Developmental disorders including Autism Spectrum Disorders and Intellectual Disability can lead to reduced cortical activity. Paradoxically, these same disorders also greatly increase the risk for developing seizures. Multiple homeostatic plasticity mechanisms can compensate for reduced activity by increasing excitatory synaptic transmission and cellular excitability, and/or by decreasing inhibitory synaptic transmission. But these normally beneficial mechanisms can have maladaptive effects, especially when reduced activity is prolonged and occurs early, during a critical period of circuit formation. For example, activity blockade in vivo in rat or mouse neocortex, induces seizures, but only if it occurs early and for a prolonged period. Here we explore the mechanisms underlying this Maladaptive Compensatory Plasticity (MCP) in cultured neocortical slices. Activity blockade produces a qualitative change in subsequent synchronized activity that persists following prolonged deprivation when activity is restored. This is accompanied by a dramatic shift in the balance between excitation and inhibition. Physiological and imaging studies are consistent with a dramatic change in synaptic connectivity.
Aim 1 will identify the critical physiological features of MCP, that separate it from normal homeostatic plasticity. By blocking activity in single neurons, and by varying the timing and duration of activity blockade, we will distinguish cell autonomous from network effects, and determine which are critical for persistent effects of MCP. Using synapse imaging techniques and paired recording, we ask whether induction of MCP alters the number of functional excitatory and inhibitory synapses.

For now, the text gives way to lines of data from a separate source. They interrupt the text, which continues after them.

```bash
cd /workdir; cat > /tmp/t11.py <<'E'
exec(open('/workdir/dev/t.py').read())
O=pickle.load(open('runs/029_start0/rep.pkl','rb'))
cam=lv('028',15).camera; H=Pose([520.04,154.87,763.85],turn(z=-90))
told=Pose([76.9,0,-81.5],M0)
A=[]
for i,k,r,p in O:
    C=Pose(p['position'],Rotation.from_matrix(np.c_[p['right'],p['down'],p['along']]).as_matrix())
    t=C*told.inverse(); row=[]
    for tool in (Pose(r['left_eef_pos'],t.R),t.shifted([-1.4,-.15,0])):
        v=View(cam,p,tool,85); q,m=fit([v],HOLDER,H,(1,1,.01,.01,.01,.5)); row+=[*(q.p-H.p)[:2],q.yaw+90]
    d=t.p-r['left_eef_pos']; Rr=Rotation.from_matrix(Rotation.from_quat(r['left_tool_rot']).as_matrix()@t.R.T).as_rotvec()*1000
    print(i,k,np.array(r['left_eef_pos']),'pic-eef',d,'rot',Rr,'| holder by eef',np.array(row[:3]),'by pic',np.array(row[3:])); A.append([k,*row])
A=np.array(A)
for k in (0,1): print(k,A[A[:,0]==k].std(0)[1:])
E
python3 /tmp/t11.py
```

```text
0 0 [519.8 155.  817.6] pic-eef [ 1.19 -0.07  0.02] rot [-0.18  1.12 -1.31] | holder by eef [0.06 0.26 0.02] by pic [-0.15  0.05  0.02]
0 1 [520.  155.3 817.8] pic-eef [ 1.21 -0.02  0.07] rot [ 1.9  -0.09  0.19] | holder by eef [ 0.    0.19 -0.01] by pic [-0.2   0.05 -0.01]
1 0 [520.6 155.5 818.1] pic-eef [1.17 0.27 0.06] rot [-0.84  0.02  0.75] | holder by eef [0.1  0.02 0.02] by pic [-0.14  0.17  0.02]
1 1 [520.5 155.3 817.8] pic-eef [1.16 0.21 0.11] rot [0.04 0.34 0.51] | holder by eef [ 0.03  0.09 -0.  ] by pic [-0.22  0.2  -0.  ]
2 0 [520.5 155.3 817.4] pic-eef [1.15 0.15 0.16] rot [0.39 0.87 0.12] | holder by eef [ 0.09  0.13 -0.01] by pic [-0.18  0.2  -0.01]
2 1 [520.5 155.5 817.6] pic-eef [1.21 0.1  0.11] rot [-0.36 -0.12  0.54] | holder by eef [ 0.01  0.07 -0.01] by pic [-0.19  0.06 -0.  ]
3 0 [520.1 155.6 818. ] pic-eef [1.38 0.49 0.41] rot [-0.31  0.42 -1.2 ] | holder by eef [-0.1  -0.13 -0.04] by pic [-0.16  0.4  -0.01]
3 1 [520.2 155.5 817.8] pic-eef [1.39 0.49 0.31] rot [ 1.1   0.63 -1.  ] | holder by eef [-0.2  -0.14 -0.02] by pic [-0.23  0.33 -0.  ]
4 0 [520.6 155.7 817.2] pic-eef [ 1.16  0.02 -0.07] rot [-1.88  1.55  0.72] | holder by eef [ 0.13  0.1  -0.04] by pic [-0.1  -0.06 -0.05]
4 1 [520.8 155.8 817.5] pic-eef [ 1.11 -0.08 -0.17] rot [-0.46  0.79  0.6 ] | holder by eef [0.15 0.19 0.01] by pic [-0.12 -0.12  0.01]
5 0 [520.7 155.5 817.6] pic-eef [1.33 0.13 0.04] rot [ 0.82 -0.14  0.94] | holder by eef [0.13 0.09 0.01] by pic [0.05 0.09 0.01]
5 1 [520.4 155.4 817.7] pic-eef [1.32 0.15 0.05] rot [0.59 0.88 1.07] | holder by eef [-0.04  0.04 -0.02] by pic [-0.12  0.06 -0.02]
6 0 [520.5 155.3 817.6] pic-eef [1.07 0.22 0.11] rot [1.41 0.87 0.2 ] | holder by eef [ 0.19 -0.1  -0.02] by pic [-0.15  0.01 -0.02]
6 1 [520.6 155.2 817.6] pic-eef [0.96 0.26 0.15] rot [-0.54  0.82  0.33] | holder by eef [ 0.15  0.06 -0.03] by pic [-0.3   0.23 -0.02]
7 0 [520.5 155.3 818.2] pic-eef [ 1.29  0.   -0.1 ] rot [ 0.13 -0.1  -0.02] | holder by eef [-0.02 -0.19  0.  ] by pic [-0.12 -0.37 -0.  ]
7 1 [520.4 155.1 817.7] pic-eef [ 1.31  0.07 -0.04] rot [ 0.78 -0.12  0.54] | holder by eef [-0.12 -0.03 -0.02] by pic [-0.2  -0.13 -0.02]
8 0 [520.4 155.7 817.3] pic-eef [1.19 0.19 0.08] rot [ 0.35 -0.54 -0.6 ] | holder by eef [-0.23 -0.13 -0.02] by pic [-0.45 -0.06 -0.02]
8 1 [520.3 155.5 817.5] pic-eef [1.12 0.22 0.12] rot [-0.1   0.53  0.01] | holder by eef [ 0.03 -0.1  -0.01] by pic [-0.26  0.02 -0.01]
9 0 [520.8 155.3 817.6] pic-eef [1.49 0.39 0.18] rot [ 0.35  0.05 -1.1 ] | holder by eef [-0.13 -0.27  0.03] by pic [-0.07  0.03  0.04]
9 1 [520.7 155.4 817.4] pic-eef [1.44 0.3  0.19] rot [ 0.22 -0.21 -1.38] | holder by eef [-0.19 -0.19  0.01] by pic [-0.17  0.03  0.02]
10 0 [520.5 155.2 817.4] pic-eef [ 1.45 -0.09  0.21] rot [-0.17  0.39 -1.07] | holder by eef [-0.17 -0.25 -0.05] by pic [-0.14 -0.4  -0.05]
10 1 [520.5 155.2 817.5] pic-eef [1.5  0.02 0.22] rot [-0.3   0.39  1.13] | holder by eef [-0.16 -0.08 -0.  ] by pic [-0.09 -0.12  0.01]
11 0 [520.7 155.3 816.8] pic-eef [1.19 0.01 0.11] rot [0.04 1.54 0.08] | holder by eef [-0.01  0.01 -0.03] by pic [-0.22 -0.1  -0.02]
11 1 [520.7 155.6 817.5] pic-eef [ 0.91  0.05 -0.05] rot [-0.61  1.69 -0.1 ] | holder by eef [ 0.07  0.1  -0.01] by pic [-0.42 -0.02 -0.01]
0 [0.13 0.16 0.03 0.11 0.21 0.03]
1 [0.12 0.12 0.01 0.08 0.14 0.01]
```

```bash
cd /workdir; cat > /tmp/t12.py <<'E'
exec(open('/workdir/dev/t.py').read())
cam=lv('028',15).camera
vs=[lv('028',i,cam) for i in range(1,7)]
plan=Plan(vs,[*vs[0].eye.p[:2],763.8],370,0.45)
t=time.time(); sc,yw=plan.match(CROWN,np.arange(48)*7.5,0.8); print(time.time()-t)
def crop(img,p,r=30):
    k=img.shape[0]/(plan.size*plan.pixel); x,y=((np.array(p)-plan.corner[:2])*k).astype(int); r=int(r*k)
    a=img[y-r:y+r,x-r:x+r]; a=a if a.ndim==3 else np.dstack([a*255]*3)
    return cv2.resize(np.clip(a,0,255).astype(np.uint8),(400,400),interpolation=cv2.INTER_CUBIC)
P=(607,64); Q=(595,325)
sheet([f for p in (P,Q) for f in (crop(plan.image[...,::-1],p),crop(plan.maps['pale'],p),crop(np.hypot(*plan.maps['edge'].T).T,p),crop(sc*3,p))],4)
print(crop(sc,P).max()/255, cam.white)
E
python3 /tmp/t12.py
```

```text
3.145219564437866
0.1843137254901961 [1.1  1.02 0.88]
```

Aims 2 develops the novel idea of push/pull transcriptional regulation of homeostatic plasticity. We identify a pair of closely related transcription factors (TFs) that are potently and progressively upregulated during blockade of activity. Intriguingly, these TFs are part of a pathway that opposes compensatory plasticity, since compensatory responses are exaggerated when they are knocked out. CRISPR-based manipulations will be used to alter TF expression selectively in specific cell types. RNAseq will be used to identify candidate targets, and chromatin assays will distinguish direct and indirect targets. Finally, we will initiate in vivo studies to more directly test the role of homeostatic plasticity and its transcriptional regulation in audiogenic seizures. Together these studies may identify new strategies for mitigating maladaptive consequences of normally beneficial plasticity mechanisms.
Developmental disorders are frequently associated with reduced brain activity and, paradoxically, with increased risk of epilepsy. This may, in part, be caused by overactive plasticity mechanisms that normally maintain appropriate levels of brain activity. Understanding negative consequences of overactive plasticity mechanisms may help prevent or treat this problem.